The Johannesburg bourse has cautioned shareholders to be aware that IFCA Technologies made a loss in the last financial year.
The company's results for the year to December, released last week, contain an “emphasis of matter” audit opinion, the JSE says. It has annotated the share trading system with an E to indicate the audit opinion.
IFCA Tech is the second company in the IT sector to earn an annotation from the JSE this month. Two weeks ago, the bourse pointed out that Zaptronix also has an emphasis of matter audit report after it recorded a loss.
IFCA made a net loss of almost R2 million, which is an improvement on its 2008 loss of R35.9 million. The company says it is targeting a return to profitability.
Despite the improvement in earnings, it has not yet returned to profitability and the main objective in the next financial year is to secure new sales and to restore profitability, it says.
IFCA Tech is an investment holding company that has two subsidiaries. IFCA sWare focuses on the group's software solutions and services, and IFCA hWare on the group's computerised business equipment solutions.

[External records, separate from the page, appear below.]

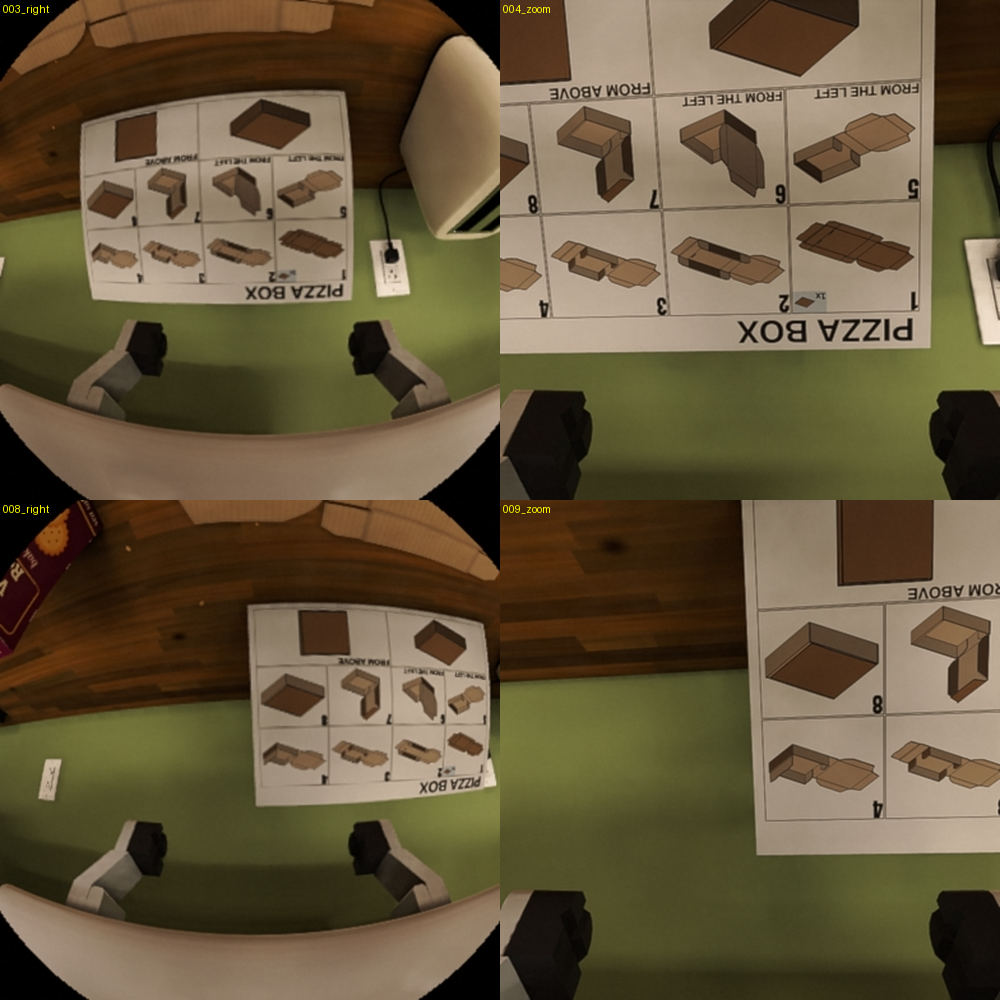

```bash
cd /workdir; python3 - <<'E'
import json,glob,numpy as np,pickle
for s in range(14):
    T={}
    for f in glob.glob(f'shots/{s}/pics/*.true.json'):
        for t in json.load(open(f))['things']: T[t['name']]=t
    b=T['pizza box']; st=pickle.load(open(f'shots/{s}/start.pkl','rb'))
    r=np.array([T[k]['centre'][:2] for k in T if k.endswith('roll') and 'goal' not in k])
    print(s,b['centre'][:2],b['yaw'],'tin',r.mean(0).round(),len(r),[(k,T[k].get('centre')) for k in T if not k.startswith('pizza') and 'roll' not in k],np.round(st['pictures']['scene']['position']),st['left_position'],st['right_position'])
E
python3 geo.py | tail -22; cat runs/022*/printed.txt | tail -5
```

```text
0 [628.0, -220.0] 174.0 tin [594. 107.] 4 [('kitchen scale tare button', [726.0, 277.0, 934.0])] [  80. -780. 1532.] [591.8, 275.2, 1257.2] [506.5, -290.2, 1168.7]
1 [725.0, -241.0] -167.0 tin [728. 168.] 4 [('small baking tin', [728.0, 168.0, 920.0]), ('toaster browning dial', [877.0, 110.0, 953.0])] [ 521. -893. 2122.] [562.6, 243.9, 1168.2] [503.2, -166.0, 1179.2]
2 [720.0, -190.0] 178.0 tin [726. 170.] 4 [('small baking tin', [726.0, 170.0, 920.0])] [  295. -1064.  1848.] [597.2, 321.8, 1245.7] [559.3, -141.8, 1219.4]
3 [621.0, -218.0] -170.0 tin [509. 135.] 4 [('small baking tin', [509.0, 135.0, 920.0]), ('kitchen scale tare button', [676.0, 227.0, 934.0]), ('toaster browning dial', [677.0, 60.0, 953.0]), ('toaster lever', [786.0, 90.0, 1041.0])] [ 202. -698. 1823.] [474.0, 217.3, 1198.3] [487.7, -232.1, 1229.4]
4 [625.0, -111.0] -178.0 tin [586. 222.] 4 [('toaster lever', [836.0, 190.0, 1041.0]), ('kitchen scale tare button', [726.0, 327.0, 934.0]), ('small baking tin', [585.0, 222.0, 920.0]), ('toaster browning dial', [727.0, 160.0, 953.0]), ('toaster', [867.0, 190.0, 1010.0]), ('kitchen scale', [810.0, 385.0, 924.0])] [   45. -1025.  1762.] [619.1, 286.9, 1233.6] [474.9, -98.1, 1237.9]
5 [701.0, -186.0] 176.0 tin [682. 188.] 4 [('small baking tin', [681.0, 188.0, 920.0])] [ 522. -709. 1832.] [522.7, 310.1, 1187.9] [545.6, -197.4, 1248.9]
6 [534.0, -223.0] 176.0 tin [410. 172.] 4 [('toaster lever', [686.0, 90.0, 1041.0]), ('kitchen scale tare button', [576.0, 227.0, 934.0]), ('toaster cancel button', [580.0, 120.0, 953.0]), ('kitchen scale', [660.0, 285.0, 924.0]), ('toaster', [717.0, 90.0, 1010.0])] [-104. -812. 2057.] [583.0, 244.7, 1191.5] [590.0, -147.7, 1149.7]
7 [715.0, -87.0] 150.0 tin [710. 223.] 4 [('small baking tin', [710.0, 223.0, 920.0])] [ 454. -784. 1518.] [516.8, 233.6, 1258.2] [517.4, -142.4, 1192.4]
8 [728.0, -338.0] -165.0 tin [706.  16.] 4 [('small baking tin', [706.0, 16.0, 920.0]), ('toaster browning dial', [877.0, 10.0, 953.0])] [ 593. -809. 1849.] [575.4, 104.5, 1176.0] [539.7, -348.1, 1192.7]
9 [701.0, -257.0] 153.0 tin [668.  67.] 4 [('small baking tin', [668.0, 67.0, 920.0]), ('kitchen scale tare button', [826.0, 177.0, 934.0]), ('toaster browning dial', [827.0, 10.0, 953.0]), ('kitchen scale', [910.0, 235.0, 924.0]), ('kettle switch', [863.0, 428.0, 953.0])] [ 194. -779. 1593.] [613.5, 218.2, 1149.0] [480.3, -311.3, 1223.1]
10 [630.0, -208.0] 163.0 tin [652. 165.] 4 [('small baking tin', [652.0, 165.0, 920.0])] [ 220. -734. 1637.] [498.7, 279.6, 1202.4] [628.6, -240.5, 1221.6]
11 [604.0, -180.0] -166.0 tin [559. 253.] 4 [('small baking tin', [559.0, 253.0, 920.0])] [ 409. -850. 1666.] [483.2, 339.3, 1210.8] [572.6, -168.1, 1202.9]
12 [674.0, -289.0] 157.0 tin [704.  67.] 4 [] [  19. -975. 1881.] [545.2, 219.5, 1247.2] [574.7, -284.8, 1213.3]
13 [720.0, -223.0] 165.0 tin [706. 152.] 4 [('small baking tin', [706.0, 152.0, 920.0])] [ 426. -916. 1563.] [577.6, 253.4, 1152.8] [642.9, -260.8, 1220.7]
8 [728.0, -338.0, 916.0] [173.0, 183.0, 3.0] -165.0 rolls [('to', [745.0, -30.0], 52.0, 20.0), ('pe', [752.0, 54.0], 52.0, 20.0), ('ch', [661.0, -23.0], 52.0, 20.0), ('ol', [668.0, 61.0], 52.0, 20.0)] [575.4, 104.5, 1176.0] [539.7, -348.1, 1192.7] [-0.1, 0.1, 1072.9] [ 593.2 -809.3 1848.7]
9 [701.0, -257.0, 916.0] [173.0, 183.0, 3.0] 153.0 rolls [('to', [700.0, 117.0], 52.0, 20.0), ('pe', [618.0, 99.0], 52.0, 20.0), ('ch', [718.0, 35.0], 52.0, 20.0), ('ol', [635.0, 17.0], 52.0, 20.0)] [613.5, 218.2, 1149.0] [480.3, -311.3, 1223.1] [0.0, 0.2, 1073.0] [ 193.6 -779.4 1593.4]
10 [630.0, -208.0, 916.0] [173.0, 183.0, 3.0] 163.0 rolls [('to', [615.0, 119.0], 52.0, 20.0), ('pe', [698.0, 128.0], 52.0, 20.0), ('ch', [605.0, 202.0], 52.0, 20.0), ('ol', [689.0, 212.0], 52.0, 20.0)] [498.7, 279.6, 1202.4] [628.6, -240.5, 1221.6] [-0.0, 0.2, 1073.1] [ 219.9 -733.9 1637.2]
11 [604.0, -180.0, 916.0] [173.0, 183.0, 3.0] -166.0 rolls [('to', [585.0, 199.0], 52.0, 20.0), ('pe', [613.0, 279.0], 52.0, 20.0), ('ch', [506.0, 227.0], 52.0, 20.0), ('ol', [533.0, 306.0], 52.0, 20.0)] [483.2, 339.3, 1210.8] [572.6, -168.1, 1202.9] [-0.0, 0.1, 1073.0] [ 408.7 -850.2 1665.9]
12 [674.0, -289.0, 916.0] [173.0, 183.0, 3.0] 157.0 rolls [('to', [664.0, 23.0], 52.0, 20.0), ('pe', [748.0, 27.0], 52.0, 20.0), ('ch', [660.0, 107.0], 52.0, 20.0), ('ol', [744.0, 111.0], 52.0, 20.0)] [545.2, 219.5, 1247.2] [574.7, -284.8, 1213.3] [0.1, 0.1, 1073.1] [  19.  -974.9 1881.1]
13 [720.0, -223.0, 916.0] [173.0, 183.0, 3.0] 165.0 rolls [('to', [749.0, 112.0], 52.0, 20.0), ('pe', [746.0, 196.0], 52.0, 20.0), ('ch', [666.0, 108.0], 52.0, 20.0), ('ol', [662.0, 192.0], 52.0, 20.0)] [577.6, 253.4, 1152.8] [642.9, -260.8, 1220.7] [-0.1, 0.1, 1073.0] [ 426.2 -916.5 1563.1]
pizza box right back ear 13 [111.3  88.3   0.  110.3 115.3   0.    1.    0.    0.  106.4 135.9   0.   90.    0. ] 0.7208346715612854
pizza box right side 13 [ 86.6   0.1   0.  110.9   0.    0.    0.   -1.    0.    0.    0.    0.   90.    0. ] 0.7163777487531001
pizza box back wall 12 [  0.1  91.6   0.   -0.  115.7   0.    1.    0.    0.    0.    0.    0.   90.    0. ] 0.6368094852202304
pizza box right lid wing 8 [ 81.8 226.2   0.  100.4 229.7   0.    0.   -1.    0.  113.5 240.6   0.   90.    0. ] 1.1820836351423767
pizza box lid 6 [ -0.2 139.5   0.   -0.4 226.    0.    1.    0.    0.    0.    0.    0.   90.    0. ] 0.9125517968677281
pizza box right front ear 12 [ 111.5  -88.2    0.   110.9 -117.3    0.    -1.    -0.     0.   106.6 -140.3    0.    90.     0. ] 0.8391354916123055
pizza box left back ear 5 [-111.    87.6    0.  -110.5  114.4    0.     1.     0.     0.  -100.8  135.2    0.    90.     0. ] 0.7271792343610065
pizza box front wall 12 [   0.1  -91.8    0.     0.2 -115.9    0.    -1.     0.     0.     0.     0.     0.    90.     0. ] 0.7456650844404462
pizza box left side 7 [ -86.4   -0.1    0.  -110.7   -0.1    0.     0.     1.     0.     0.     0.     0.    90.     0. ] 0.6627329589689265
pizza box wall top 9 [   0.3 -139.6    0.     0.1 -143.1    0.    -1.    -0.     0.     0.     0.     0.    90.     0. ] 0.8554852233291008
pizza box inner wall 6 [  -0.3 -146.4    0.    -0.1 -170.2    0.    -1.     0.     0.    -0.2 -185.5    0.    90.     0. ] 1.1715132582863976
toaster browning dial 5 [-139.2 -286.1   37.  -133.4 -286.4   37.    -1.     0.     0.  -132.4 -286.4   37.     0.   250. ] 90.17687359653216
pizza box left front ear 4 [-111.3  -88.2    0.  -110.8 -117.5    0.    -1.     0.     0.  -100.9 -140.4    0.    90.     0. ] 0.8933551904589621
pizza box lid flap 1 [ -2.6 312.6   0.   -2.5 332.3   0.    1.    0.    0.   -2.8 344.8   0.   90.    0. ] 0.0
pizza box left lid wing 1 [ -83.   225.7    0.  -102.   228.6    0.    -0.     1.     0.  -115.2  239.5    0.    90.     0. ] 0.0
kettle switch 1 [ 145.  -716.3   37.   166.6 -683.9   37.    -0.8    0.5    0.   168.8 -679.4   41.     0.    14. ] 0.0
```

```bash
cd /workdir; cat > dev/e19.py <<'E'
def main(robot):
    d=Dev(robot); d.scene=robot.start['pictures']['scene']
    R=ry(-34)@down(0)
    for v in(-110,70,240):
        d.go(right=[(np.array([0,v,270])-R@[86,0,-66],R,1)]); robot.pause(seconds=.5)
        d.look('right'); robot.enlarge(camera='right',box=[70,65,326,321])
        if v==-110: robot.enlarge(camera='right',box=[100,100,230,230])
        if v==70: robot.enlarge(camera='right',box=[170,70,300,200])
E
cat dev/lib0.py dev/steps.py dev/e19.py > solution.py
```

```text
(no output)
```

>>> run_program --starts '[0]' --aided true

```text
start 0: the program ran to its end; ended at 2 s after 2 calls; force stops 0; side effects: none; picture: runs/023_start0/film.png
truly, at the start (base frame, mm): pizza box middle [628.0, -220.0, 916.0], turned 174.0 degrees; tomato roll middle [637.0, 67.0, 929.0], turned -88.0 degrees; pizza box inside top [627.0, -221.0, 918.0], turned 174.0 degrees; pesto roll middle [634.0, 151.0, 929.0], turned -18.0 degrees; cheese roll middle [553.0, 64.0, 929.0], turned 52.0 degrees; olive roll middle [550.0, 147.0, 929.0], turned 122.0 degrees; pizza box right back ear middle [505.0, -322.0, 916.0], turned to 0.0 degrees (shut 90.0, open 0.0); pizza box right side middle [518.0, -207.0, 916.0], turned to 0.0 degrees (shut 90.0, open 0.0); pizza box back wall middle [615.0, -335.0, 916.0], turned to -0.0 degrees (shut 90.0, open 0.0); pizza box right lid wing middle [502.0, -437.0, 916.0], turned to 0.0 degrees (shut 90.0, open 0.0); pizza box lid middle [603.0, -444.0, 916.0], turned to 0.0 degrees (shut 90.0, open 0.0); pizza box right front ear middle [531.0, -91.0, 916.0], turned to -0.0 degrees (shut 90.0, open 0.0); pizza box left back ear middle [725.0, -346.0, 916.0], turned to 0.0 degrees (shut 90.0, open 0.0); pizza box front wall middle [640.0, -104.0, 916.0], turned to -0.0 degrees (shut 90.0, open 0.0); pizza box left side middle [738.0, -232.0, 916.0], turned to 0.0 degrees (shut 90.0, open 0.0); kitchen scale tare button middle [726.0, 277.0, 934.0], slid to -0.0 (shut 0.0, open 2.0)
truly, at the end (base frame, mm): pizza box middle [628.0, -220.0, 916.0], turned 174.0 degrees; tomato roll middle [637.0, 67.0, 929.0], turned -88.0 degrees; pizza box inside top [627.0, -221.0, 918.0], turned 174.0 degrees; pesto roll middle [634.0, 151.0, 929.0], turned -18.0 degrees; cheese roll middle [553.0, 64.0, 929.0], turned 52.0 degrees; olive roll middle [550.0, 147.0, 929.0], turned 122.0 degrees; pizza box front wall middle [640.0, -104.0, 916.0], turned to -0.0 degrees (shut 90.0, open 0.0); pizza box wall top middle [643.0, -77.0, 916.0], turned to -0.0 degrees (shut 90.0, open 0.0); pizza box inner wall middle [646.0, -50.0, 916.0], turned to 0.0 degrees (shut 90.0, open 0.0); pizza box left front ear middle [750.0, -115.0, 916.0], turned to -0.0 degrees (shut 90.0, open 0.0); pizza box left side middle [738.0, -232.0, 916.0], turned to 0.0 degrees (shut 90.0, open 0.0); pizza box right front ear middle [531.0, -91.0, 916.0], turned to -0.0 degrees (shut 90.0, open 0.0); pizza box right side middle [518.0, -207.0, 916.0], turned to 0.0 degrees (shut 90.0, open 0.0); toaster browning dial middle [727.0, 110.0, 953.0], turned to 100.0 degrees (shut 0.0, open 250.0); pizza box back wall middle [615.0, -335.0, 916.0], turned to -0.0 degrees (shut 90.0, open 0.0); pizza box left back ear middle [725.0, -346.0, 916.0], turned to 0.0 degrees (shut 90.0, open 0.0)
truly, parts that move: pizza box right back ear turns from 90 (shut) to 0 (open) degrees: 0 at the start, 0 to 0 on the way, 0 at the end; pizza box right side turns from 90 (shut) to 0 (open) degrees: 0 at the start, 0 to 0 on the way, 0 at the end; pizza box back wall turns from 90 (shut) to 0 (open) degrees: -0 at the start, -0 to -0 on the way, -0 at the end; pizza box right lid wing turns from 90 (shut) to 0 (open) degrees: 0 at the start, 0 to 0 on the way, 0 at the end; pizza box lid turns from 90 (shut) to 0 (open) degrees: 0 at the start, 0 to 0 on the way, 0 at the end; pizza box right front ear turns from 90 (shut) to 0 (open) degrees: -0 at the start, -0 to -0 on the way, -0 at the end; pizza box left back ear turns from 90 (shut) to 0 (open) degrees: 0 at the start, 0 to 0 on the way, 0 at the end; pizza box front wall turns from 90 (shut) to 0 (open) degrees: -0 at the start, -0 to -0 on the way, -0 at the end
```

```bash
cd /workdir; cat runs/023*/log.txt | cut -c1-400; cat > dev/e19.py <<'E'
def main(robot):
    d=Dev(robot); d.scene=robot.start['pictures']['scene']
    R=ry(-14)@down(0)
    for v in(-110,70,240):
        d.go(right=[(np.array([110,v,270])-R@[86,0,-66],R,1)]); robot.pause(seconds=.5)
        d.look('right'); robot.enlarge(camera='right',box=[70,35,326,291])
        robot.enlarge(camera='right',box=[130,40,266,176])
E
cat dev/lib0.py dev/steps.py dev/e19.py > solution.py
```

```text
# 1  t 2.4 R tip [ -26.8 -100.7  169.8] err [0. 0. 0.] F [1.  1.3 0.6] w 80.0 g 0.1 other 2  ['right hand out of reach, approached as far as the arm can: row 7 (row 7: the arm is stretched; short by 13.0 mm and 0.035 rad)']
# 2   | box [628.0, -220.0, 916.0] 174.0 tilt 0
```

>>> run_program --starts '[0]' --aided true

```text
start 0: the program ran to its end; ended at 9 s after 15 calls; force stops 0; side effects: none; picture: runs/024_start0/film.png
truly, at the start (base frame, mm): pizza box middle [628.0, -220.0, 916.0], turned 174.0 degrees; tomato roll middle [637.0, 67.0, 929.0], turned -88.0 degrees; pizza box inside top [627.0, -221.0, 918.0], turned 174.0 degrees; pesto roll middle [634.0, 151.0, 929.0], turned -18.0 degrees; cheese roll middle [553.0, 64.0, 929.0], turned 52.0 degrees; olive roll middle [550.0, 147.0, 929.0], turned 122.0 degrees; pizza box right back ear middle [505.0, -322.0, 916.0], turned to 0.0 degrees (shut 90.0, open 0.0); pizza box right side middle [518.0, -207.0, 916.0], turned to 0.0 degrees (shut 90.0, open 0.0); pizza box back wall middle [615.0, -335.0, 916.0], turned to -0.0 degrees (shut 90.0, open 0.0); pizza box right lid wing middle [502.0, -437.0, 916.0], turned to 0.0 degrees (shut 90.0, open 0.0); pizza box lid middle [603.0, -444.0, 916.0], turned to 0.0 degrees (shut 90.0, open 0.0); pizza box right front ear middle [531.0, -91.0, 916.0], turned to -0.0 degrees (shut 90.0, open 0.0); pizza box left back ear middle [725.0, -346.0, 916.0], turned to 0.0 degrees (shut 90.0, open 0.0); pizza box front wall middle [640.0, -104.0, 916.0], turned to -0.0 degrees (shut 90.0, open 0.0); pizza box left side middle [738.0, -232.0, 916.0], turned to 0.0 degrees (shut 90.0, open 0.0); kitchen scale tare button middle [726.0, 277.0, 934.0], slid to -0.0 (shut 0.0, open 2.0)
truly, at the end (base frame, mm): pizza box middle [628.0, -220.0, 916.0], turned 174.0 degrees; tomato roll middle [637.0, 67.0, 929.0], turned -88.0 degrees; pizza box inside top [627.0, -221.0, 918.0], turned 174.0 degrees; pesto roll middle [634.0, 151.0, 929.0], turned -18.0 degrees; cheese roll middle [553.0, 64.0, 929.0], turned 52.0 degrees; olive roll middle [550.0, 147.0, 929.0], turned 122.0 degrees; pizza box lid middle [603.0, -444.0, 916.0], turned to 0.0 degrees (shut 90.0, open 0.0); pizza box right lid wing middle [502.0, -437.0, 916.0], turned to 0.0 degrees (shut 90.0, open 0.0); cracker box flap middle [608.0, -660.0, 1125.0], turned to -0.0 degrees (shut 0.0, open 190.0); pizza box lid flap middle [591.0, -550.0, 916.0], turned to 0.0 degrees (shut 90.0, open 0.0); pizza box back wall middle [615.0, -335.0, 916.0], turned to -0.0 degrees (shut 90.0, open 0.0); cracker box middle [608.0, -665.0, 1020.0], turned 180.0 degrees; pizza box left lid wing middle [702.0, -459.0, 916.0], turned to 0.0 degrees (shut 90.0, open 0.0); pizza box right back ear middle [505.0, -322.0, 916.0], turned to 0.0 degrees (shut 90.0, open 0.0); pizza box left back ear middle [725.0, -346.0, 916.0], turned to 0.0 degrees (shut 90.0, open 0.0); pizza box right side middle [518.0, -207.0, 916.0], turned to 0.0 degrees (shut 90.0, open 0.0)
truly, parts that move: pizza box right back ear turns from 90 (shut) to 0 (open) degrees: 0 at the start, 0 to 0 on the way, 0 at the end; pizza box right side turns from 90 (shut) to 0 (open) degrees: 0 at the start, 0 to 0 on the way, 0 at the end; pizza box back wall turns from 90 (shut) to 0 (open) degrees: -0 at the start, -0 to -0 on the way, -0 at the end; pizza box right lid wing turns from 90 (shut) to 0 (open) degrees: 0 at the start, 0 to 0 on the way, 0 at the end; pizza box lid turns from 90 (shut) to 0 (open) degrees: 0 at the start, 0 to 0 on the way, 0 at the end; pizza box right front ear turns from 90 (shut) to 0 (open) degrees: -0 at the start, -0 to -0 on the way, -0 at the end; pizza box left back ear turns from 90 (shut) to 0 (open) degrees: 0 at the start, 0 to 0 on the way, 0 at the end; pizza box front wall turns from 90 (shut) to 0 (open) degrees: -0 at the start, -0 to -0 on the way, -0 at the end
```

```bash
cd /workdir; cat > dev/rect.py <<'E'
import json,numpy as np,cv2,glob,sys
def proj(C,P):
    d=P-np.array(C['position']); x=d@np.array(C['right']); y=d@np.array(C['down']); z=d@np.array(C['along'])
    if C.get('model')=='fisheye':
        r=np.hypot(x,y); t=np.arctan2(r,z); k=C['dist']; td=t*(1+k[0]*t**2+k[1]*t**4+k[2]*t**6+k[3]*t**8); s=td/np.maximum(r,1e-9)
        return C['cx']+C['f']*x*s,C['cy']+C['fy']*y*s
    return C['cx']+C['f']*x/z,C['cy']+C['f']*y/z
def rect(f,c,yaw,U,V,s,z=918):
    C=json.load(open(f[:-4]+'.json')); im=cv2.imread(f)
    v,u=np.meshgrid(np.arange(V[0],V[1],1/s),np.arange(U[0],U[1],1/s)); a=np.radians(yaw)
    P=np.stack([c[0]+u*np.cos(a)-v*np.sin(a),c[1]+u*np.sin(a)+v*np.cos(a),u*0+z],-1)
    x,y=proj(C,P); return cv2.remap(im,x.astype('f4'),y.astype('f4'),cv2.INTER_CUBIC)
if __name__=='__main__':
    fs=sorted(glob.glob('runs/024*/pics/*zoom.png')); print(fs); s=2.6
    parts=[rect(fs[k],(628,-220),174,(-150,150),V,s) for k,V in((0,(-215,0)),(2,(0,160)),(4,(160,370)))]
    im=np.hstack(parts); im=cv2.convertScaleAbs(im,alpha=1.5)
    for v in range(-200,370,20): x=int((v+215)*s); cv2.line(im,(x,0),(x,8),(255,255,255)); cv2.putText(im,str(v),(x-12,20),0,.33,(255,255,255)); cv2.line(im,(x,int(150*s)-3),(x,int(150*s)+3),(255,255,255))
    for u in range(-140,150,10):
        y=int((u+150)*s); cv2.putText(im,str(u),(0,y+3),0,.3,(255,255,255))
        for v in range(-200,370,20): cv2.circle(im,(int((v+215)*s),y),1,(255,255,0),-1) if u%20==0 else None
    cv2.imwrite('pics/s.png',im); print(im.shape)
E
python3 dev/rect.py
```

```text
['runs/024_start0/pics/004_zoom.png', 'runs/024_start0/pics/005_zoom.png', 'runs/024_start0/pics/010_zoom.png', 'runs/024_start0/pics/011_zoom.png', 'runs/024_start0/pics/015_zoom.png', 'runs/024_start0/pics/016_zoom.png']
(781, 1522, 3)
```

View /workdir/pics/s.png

The company says it appointed a new CEO, Jeffrey Christopher, at the beginning of the 2009 financial year. Christopher led IFCA's operations in the Philippines, turning the business around from a loss-making operation five years ago to a profitable venture.
IFCA Tech will also have access to software designed by parent company IFCA Malaysia. The new .Net software will be made available to clients and will compete with major ERP software products in SA.
The company's shares were flat at 5c on Friday.